Important lessons learned:

  • Deciding whether to take bigger risks by overhauling an complete experience vs making small incremental changes is a hard decision for any PM. As a designer, I can support this choice by creating components and splitting up an experience, however for future projects I believe it is crucial to establish a shared understanding of risk from the outset, enabling the entire team to be more productive and effective in their contributions.

  • Maintaining close communication with editorial stakeholders was critical for the success of this project. Any gaps in their understanding of the project could result in unexpected requirements and impede the design process. Causing me to spend more time attempting to incorporate untested design additions without adequate time to validate their value with users.

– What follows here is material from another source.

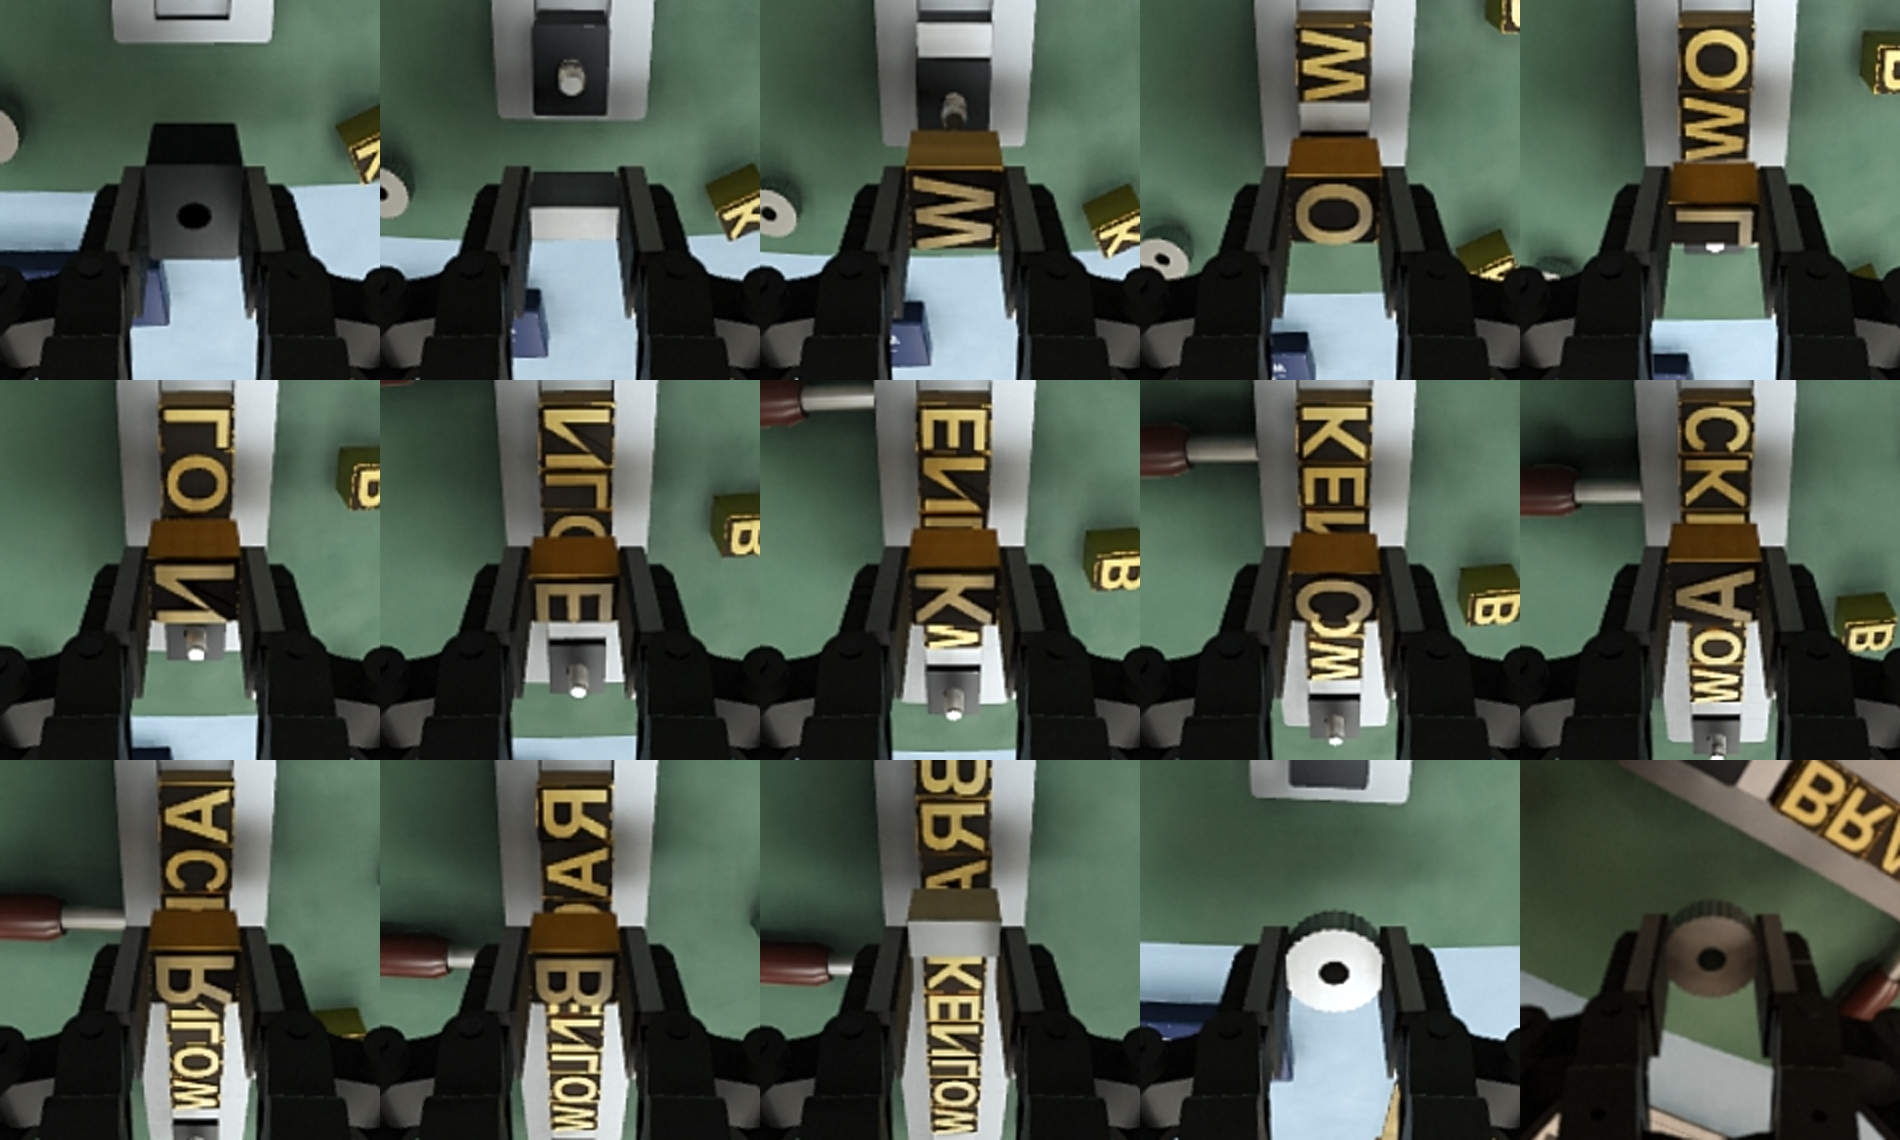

  • Joining the team with discovery and ideation phases already underway and only able to offer part-time support, meant it was not conducive to challenge everything from the outset. However, if I had translated design requests, research findings, and the underlying rationale into a comprehensive design brief, it would have facilitated a smoother transition into conceptualising and designing. This approach would have also provided clarity and context to my decisions and design process, enabling me to remain focused on business and user needs aligned to a specific goal.

How I would approach the same task:

  • Like a lot product people, I endeavour to remove my biases and personal preference from decision making. Pushing to carve out time to testing early designs and concepts to help validate ideas and bring valuable user insights back into my discovery process, enabling informed decisions that prioritise users' needs and preferences, rather than relying solely on subjective opinions.

  • Linking user goals with product metrics would enhance my ability to address design choices' functionality and optimise my ideation process's outcomes.